Его правая рука вылезла из варежки, словно сурок из своей теплой норки, и судорожно сгребла колючий и хрустящий снег. От резкого, одуряющего холода Алексей очнулся и недоуменно оглянулся.
— Смотри-ка, чуть не уснул тут, — усмехнулся он, заметив, что скорчился рядом с чьей-то позицией. — Хозяин пришел бы, а тут я… спать улегся. Славно было бы! — от пришедшей на ум картины ему на какое-то мгновение стало смешно.
Стрелковая позиция была оборудована как-то по-особому, сразу же бросилось ему в глаза. Он с одобрением отметил и аккуратно вырытую выемку для незатейливого солдатского имущества и боеприпасов, и небольшую ступеньку возле его ног, и положенный по уставу бруствер. «Опытный видно боец, — подумал Мареев, вспоминая поредевшую роту и гадая, кто бы это мог быть. — Видно, не первый день воюет… Кирпичников что-ли? Похоже. Больно уже по куркульски все устроено — как-то ладно, по-хозяйски».
Вдруг со стороны медсанбата до него донеслись какие-то голоса, а через несколько секунд оттуда же потянуло и чем-то аппетитным. Тут же его желудок откликнулся на это безобразие громким бурчанием.

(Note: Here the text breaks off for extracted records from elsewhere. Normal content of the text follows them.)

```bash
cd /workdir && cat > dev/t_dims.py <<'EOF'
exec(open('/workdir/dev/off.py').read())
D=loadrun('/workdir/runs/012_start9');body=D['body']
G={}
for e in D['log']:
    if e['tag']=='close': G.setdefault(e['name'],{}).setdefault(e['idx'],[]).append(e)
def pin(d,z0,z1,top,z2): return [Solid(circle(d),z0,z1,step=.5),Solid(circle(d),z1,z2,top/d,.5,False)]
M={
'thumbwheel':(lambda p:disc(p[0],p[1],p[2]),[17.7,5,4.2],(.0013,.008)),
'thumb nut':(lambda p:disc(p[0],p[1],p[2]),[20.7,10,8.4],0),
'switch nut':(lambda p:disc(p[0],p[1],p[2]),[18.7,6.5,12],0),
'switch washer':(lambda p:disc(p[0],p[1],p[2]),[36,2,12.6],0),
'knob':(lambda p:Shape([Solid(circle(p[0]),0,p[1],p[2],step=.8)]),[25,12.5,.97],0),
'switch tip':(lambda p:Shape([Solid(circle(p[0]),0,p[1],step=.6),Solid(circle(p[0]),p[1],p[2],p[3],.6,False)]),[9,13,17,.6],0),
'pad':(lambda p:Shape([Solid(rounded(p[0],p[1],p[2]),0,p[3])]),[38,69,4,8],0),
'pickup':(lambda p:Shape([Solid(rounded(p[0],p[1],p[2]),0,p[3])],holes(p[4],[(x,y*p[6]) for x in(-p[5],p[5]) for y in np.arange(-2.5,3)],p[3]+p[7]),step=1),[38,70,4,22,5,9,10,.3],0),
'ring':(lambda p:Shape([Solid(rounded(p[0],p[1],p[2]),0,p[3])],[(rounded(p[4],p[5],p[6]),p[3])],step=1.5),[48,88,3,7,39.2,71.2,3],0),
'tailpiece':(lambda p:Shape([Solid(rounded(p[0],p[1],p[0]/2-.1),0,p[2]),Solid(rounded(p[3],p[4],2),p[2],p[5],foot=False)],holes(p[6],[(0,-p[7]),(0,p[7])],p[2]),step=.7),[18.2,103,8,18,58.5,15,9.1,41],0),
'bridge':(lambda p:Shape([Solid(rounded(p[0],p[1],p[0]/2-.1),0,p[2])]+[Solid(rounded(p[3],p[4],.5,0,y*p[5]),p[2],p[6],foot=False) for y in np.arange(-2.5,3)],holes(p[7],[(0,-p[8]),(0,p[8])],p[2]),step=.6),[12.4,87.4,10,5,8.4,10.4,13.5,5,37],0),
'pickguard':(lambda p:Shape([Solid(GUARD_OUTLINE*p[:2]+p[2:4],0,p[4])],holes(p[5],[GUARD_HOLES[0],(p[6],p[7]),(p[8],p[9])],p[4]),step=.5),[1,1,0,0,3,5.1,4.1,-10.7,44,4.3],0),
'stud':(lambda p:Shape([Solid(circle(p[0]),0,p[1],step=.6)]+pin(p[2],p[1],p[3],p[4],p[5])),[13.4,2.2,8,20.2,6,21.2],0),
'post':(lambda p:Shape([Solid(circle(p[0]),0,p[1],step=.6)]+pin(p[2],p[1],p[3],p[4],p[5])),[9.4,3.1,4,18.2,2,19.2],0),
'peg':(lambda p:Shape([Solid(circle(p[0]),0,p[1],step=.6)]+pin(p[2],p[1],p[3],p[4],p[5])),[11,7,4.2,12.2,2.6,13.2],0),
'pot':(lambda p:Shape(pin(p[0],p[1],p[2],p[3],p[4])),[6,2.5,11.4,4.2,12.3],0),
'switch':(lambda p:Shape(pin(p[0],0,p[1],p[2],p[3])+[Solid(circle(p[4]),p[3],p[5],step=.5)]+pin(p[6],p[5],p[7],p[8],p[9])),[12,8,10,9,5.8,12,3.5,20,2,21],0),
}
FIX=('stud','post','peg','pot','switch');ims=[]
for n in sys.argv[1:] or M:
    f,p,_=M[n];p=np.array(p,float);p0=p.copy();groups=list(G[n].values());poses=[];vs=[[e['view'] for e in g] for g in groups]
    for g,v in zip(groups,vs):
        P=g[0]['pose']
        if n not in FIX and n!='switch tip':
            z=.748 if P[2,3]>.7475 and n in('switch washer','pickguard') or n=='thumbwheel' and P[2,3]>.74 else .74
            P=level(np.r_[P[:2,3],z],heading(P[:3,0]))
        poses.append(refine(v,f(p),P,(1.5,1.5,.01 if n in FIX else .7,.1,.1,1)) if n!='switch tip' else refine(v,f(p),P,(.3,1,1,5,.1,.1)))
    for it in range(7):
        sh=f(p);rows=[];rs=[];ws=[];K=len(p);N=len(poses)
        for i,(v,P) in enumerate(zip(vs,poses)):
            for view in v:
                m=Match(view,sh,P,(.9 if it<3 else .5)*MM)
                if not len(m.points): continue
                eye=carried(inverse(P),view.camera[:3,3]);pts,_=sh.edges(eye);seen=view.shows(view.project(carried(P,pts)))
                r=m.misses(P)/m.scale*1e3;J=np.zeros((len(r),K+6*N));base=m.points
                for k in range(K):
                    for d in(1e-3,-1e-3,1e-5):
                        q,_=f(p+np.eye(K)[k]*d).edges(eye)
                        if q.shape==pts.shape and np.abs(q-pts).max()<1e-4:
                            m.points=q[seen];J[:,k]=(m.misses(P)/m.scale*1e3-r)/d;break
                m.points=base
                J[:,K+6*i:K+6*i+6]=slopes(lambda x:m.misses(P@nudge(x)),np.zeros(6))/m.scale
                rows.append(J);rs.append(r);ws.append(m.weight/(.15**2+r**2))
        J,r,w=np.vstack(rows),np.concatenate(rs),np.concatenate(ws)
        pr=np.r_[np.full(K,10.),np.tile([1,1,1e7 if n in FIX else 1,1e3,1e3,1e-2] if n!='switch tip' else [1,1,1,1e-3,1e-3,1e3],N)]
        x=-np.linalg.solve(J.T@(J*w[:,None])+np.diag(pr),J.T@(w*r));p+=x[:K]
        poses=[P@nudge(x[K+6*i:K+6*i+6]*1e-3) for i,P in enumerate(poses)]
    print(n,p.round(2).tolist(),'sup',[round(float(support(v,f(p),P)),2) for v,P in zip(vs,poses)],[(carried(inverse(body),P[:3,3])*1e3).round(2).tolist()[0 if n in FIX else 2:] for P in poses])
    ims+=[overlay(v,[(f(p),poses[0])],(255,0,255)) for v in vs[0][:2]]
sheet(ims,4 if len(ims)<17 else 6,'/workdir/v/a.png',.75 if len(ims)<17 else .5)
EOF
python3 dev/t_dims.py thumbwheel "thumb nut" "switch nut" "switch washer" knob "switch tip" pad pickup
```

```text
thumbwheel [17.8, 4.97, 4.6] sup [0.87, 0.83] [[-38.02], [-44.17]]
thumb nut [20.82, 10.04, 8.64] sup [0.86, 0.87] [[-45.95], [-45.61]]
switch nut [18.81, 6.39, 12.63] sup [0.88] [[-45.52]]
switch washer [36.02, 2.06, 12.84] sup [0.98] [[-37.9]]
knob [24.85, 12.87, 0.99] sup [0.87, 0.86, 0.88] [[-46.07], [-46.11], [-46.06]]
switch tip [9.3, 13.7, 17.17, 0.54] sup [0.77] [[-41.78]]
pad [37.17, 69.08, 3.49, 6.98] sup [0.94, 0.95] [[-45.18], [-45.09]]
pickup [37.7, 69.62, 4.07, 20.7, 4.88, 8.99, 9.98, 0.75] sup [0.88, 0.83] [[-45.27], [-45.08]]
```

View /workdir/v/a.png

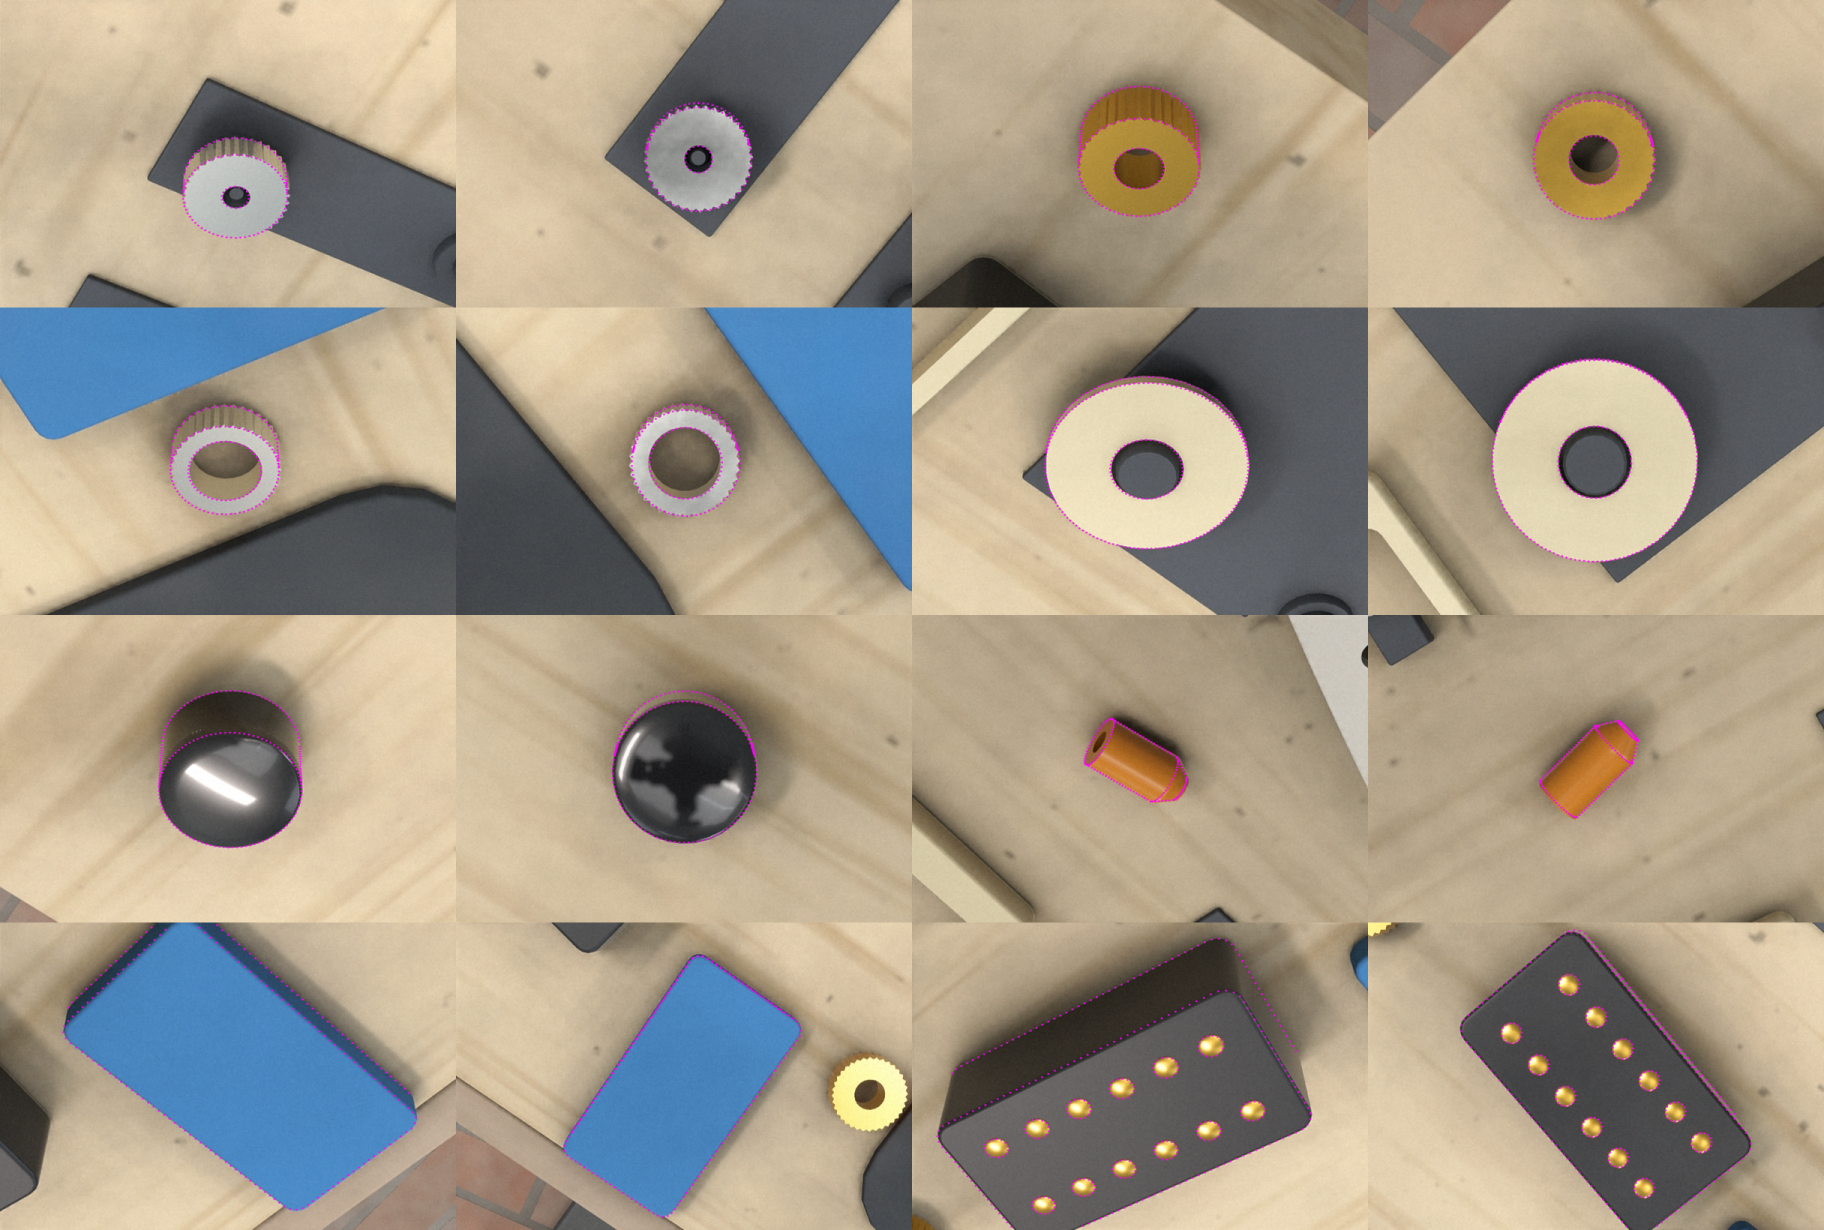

— Это как же так, Илья Степанович, разве могет такое человек? — спросил чей-то простуженный молодой голос. — Вы сами посудите, вышел он налегке вечор, сразу после того, как немец угомонился, и пришел только на третий день, — говоривший сделал небольшую паузу, словно пытался подчеркнуть важность своих слов. — Три дня там был! Мы с Иванычем тогда на часах стояли… Слышим, ползет кто-то с нейтрала. Я с плеча винтовку скидываю и негромко так спрашиваю — кто идет? Нас до этого еще предупредили, что разведку надо ждать…
Лейтенант заинтересованно слушал, вновь привалившись к стенке окопа. Смолкнувший голос на несколько минут сменился хриплым и продолжительным кашлем.
— Ты ртом то не дыши, — покровительственно пробурчал второй, в голосе которого Мареев узнал старшину из пополнения. — Воздух горло обжигает.
— Дерет, проклятый, вздохнуть больно, — откашлявшись грустно ответил первый. — … Так вот, спрашиваю я — кто это? Стоять мол, а то стрелять буду! А тот молчит, гад! Ну думаю, стрельну сейчас… Я только выглянул, а меня как швырнут к стенке! Раз! Думал, дух выбьет! Оглянуться не успел, как этот спрыгнул вниз и мешок свой скинул на землю, — в голосе рассказчика буквально звенела обида, что его, такого справного бойца, да еще на посту, смог кто-то спеленать. — Стоит, лыбиться, а с черной морды глаза свои пялит. Чуть от страха не окочурился, хорошо Иваныч сзади подбежал на подмогу.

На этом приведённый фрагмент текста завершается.